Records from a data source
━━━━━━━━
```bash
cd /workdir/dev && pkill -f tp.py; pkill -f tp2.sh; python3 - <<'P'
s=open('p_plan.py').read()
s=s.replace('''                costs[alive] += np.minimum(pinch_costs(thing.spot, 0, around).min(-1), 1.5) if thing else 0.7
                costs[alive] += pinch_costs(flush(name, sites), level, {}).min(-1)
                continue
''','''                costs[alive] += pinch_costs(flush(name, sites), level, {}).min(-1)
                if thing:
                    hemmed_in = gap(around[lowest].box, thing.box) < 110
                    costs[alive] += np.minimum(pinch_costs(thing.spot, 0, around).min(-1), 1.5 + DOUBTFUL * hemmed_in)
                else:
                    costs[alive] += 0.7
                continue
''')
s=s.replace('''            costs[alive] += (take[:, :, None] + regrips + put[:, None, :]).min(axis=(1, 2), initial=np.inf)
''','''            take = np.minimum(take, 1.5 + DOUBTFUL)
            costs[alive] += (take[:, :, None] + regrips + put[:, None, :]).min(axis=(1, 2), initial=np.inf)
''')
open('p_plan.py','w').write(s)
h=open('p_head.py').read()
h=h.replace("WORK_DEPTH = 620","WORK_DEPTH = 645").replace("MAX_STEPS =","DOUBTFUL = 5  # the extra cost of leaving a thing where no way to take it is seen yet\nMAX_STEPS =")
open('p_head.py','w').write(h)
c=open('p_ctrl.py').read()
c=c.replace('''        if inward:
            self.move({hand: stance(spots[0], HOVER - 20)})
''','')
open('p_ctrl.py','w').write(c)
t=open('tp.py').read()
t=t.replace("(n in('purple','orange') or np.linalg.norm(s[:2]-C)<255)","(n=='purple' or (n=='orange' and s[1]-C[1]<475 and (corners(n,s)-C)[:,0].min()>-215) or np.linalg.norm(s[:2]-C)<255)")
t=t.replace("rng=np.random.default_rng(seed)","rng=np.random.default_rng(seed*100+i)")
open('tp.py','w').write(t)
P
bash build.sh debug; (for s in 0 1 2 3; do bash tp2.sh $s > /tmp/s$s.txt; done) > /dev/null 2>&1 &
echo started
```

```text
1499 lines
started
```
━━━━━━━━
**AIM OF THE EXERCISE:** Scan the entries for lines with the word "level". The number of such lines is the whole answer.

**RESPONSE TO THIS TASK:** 2